Beleza trivial
É manhã cedo, levanto e vou à torneira lavar as mãos, ainda que, aparentemente, estejam limpíssimas. Vou assim mesmo, sem propósito algum. Simplesmente porque me deu na telha. Vou e chego, abro a torneira de plástico, para em seguida escorrer sobre minhas mãos água quente, aparentemente sem nenhuma função prática, senão a de limpar o que já está limpo.
Confesso que me sinto um pouco estranho diante da ação não planejada. Vejo-me minoria. Ouço-me destoante. Isso não é bom. O mundo prático exige que meus movimentos tenham um propósito bem delineado, utilitário, porém aqui estou: em frente a uma torneira de plástico, aberta, desperdiçando água sobre mãos aparentemente limpas, sem justificativa plausível.
Vivenciar o experimento, e não o propósito, tem sido um grande desafio para mim. Ontem, uma sexta-feira típica, estava folheando um livro na repartição, atitude não recomendada e que foge completamente ao compliance, aos regulamentos rígidos e burocráticas da empresa. Acontece, no entanto, que não havia ninguém para atender no momento da transgressão e o serviço interno estava em dia. Julguei, por livre e espontânea vontade, que uma fuga fugaz ao regulamento me faria bem àquela altura do campeonato, a apenas 7 horas do fim do expediente.
Abri a gaveta próxima a mim e veio à luz um livrinho fininho, amarelado pelo tempo; um livrinho doce, embora toque em assunto amargo. Abri-o e folhei-o, como quem folheia a Bíblia, com cuidado e bastante atenção. Comecei a lê-lo, mas não durou um minuto a libertinagem, que apareceu uma cliente. Pareceu até ação orquestrada pela sexta-feira típica, a laboriosa. Entrou a cliente, viu o livrinho fininho em minhas mãos, aberto, depois me viu, deu "Bom dia!". Achei a ordem das ações muito interessante. Não fosse a pergunta que ela me fez em seguida, teria tirado 10 em simpatia:
— Tá estudando pra concurso é?
Achei a pergunta fechada muito desinteressante, apesar de não dizer verbalmente, e respondi à cliente que não; que o livrinho fininho e amarelo tratava-se de livro de literatura; que não tinha nada a ver com concurso; que, lê-lo em pleno expediente, era ação despretensiosa de minha parte e infratora dos regulamentos internos; que, inclusive, se ela fosse chamada a testemunhar a transgressão, que fosse a meu favor; que me inocentasse do ato atentatório às normas de conformidade da empresa.

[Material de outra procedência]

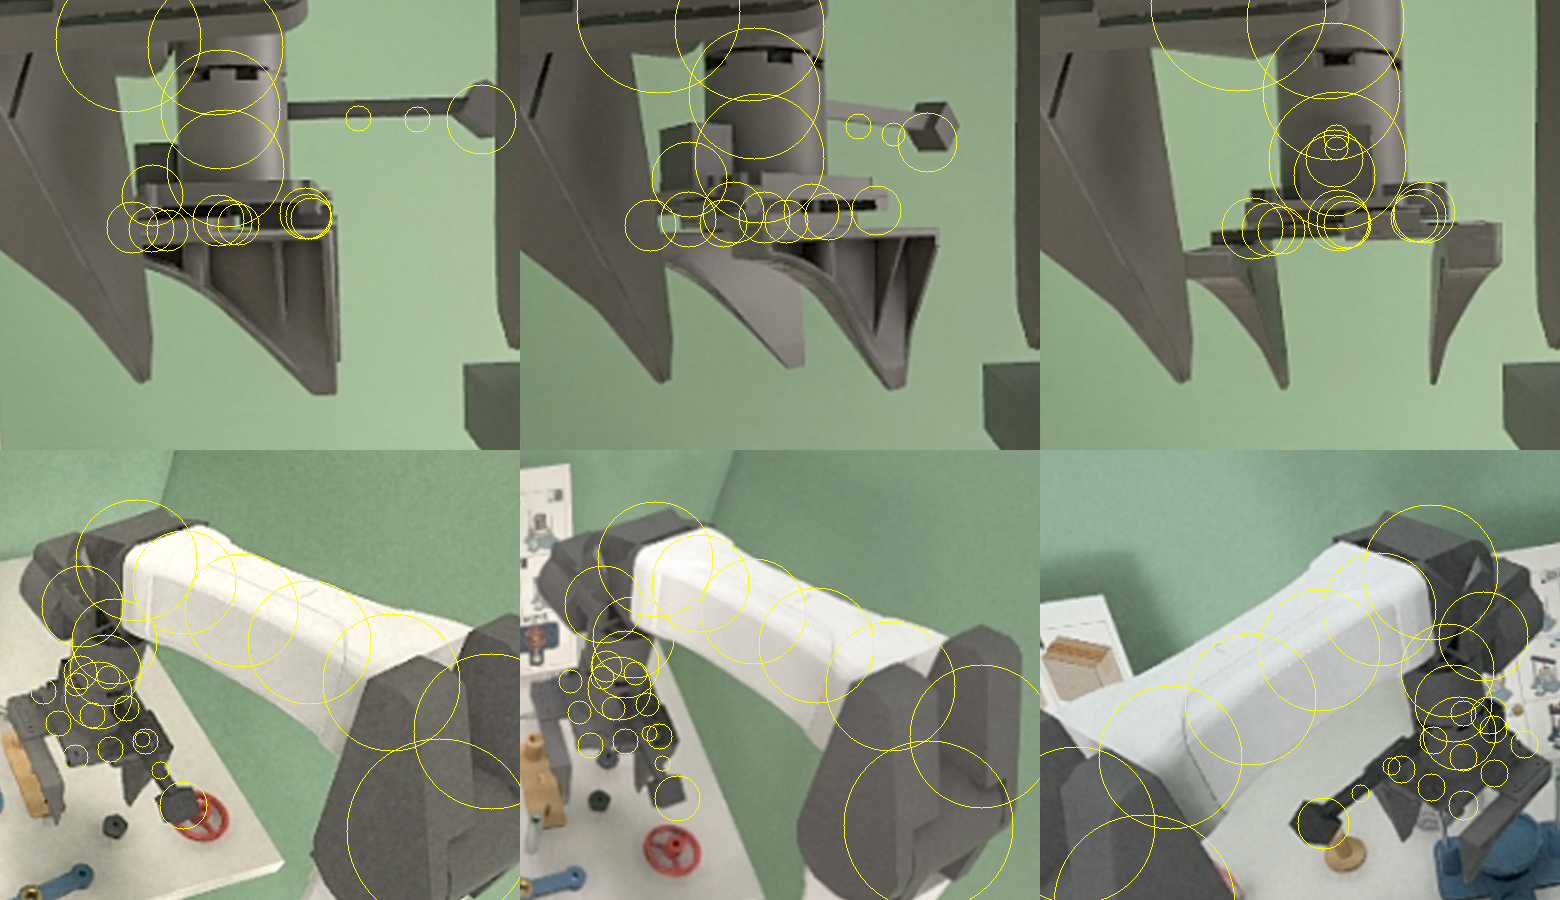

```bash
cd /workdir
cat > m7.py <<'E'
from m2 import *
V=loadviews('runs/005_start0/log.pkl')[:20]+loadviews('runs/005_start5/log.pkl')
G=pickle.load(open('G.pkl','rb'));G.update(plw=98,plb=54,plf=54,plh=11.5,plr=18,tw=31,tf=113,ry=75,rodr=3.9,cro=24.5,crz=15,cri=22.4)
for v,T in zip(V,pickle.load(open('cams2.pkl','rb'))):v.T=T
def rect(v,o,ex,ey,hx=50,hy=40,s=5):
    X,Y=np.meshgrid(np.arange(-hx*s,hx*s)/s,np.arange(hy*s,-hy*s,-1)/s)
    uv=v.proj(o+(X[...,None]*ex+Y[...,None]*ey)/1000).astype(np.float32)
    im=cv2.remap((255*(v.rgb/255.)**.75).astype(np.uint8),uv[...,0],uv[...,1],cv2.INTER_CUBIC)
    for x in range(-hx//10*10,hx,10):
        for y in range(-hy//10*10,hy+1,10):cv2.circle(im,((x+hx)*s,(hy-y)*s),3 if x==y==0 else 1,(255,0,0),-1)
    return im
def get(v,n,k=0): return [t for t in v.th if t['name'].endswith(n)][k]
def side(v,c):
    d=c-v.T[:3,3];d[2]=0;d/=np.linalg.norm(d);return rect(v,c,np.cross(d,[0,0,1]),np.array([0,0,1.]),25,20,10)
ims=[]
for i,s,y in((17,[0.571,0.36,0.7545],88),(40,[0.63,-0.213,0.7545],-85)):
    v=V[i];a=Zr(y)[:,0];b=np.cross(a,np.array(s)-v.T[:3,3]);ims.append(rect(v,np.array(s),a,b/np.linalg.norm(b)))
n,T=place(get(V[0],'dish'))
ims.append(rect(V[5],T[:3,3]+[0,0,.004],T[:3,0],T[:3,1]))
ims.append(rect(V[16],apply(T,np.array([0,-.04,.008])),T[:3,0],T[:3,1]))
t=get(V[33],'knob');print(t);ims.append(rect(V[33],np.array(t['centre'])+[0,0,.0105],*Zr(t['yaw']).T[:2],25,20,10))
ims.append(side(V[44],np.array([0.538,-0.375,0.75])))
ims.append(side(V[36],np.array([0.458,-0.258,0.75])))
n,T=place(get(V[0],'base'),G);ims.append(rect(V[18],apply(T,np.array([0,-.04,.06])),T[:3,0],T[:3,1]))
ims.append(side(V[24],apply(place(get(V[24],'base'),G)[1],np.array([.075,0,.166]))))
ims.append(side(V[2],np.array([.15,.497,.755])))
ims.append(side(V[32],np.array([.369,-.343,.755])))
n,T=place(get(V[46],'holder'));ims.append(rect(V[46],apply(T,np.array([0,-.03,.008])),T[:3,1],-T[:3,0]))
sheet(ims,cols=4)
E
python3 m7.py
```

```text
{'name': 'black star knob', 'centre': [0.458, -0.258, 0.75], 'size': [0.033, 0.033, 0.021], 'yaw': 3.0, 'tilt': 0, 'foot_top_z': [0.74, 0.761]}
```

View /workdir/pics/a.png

A cliente se despôs a me defender, mas com uma condição: a de que eu interrompesse a leitura e lhe entregasse uma encomenda. Aceitei prontamente a proposta e julguei que saí no lucro, pois, ao fazê-lo, estava apenas exercendo meu ofício; já a cliente, para cumprir o acordo, teria que elabora respostas elaboradas para justificar tamanha transgressão de minha parte.
Após nossa despedida e acordo, ficou em minhas mãos não apenas o livrinho amarelo e doce, mas estas perguntas pretensiosas: por que tudo tem que ter uma finalidade? Uma utilidade? Um ou vários para? Trabalhar para... Estudar para... Malhar para... Por que quase não há momentos para exercitarmos o "para nada"?
Por que tudo tem, obrigatoriamente, de nos levar a algum lugar? Por que não podemos ficar simplesmente, ainda que por breve momento, mesmo em uma sexta-feira típica, parados, folheando um livrinho amarelo e doce, em pleno expediente, sem que isso nos leve à repreensão regulamentar ou social?
Por que não podemos ir à geladeira, não para buscar um copo d'água, mas sim sem propósito pré-definido? Simplesmente chegar e não nós perguntarmos "O que vim fazer aqui mesmo?". Simplesmente chegar e perder-se dentro e fora: perceber seu tamanho, coloração, altura, recheio, sem que haja utilidade prática alguma por trás de tais atos.
No começo vamos nos sentir um pouco estranhos? Por óbvio. Porém, com prática e um pouquinho de tempo, se o tempo nos permitir, talvez cheguemos à condição de abdicarmos de vez dos "para" e percebermos as belezas que há por detrás dos atos tidos como supérfluos ou descapitalizados, o que geralmente quer dizer a mesma coisa.